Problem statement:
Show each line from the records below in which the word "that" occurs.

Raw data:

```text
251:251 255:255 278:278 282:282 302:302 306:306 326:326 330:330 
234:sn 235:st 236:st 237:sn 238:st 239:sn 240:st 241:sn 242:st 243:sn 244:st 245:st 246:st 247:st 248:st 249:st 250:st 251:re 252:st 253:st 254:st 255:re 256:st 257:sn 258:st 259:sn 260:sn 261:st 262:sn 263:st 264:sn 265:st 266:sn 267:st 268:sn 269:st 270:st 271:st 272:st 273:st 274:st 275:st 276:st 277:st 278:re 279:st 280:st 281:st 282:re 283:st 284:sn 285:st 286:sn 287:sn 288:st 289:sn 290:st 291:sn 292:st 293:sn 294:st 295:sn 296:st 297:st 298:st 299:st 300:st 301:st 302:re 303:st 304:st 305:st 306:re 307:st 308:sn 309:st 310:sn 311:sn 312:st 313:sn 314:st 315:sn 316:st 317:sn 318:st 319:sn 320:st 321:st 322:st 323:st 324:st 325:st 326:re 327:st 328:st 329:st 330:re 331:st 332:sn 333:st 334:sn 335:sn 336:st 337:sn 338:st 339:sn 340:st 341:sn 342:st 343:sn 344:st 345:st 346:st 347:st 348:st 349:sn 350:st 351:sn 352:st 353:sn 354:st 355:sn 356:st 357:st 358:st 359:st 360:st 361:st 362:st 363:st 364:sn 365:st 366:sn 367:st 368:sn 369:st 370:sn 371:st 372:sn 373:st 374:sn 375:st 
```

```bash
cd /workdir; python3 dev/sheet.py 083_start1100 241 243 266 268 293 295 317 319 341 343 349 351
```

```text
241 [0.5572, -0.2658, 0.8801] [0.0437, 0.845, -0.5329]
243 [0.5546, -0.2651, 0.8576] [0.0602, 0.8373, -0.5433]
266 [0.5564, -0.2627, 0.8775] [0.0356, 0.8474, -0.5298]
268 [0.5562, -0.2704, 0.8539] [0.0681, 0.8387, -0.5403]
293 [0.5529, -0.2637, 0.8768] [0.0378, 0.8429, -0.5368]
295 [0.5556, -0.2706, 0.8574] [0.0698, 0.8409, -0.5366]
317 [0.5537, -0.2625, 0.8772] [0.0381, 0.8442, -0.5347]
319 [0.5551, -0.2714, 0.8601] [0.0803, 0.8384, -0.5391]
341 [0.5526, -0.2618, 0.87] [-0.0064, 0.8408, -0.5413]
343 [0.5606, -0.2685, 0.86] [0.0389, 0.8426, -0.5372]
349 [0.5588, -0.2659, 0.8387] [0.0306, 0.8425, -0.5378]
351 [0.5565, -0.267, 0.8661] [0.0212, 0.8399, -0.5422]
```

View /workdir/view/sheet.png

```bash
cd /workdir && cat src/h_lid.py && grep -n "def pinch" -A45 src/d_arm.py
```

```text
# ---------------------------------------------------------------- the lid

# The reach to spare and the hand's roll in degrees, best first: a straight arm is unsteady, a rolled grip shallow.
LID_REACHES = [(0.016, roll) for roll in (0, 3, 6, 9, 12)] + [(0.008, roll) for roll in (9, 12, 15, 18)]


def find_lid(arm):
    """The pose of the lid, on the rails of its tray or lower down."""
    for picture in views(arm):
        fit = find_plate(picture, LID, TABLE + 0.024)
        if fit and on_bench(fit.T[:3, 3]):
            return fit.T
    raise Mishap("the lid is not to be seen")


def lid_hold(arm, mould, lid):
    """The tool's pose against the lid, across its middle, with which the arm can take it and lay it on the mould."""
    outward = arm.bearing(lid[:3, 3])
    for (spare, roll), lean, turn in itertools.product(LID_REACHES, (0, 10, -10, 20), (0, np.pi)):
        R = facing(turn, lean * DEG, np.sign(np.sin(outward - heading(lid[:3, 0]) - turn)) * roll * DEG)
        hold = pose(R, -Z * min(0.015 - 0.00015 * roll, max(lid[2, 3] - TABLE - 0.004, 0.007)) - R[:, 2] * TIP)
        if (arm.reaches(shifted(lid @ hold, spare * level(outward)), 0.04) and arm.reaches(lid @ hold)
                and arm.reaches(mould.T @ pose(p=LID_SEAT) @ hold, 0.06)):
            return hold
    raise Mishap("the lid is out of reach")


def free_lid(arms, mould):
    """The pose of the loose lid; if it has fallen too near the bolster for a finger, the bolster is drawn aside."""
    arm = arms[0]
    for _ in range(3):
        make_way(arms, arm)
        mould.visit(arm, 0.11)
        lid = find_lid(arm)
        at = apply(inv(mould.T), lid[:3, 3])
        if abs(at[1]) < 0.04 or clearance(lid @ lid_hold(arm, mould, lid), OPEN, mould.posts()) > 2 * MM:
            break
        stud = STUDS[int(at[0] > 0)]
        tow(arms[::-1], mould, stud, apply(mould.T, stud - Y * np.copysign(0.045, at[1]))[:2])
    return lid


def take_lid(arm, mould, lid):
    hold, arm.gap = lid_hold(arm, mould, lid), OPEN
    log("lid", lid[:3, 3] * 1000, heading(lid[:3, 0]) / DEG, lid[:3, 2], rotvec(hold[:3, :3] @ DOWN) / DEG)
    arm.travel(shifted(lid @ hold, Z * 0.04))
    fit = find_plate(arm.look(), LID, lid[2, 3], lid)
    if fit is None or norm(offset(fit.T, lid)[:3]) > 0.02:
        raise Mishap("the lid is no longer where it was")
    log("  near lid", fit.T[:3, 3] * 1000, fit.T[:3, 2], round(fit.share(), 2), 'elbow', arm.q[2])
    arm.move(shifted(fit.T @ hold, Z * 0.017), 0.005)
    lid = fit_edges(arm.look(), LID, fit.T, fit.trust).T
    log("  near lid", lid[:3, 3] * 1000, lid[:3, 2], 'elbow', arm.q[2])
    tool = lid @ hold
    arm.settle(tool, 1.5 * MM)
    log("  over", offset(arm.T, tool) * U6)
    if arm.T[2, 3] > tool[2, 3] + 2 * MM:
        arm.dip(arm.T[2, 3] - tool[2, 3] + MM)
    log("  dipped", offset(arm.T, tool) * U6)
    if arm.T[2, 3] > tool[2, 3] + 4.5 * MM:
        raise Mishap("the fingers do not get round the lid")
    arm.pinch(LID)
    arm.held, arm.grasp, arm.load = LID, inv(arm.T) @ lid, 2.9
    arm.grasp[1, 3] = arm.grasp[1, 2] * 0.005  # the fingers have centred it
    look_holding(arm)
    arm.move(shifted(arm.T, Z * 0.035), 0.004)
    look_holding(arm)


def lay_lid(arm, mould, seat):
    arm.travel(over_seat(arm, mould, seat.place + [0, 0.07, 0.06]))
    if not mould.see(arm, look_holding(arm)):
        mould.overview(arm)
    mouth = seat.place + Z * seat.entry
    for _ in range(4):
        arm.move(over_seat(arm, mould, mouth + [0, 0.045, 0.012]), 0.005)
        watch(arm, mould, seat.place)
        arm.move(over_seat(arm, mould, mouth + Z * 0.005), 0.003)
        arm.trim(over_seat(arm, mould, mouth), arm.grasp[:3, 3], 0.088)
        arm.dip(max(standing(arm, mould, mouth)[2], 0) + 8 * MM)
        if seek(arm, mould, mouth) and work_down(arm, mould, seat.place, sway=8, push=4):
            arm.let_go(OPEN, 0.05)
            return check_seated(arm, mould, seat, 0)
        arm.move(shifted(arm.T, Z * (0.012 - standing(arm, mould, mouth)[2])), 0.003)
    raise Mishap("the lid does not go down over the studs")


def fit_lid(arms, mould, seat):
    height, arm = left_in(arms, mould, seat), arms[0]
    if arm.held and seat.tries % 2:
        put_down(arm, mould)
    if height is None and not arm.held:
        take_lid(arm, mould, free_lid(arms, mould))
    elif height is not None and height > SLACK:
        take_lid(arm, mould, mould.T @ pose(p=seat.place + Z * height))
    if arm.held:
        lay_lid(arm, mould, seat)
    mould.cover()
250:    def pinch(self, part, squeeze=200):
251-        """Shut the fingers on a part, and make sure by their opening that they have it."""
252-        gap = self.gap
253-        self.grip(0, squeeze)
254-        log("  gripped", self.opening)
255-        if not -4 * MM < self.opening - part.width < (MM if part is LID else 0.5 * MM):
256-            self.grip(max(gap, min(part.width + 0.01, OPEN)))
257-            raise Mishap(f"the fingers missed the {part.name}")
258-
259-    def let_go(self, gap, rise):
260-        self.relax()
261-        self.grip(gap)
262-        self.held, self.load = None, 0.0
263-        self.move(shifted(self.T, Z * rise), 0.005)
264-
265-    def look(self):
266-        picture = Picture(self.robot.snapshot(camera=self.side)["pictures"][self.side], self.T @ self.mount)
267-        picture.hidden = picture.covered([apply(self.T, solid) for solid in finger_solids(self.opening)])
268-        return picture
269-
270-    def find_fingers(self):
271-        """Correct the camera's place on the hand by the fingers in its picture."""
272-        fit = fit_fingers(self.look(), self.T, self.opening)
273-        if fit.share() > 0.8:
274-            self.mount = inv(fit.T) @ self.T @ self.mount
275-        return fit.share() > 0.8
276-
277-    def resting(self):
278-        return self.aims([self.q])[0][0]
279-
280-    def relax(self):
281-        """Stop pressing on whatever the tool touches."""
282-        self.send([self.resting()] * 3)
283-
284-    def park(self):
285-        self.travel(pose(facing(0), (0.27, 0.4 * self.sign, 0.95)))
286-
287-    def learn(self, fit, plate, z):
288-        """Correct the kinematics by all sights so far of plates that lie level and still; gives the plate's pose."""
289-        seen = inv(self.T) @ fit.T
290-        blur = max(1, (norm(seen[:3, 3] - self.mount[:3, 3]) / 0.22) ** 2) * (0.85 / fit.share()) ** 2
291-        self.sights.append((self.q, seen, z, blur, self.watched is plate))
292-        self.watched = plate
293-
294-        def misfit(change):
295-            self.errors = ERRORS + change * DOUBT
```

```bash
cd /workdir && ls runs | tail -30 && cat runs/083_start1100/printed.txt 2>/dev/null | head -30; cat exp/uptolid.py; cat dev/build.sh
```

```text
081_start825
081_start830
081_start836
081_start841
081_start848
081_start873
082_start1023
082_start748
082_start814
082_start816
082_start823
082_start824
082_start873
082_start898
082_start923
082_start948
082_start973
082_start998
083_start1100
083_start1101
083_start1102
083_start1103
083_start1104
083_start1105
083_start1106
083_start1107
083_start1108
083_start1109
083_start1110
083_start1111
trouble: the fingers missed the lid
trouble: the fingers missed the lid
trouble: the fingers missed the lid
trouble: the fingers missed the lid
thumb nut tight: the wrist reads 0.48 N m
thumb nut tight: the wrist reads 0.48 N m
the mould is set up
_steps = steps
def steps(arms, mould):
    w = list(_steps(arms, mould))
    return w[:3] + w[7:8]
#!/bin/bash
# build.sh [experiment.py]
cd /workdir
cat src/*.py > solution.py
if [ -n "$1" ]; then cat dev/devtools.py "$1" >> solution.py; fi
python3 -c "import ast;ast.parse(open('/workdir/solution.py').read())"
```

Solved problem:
251-        """Shut the fingers on a part, and make sure by their opening that they have it."""
288-        """Correct the kinematics by all sights so far of plates that lie level and still; gives the plate's pose."""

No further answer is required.